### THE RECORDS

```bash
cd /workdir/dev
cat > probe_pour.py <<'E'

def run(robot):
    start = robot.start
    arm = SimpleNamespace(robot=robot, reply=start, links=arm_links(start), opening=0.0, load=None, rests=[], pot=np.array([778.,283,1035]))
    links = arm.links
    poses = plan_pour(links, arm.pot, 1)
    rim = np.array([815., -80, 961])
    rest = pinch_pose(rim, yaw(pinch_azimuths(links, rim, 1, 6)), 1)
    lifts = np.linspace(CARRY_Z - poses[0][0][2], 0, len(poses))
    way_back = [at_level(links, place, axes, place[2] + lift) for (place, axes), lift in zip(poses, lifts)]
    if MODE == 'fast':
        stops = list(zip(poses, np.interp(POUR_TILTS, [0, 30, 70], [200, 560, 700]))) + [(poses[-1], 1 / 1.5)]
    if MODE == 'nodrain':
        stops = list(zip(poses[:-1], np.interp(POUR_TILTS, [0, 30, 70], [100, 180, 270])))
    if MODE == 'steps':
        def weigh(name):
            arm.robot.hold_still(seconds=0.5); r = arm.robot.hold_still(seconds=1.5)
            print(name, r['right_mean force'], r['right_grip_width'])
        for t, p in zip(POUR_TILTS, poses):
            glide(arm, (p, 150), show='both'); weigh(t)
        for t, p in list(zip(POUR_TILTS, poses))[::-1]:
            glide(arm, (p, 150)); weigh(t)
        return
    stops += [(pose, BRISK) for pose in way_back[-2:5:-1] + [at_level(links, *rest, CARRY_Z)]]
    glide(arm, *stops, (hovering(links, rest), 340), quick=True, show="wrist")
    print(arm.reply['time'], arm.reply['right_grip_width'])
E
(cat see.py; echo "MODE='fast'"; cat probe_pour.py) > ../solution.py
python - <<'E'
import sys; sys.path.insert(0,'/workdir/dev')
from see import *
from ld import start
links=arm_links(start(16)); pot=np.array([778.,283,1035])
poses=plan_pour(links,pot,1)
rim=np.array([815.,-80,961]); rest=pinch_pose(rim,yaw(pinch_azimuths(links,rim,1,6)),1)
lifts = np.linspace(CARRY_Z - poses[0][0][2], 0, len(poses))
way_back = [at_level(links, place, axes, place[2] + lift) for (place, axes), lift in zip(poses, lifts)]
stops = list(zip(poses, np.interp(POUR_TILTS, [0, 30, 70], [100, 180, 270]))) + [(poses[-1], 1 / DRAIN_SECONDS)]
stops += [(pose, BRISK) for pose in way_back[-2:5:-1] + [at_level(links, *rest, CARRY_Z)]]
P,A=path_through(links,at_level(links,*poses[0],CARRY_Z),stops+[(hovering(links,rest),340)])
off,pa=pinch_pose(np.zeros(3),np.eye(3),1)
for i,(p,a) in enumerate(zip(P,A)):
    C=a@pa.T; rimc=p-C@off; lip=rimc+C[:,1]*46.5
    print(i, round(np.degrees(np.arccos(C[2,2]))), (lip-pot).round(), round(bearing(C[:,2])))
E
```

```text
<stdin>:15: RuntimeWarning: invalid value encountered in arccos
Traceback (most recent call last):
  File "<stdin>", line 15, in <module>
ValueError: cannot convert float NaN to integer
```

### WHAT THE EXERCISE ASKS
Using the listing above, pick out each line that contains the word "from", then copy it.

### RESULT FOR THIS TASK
from see import *
from ld import start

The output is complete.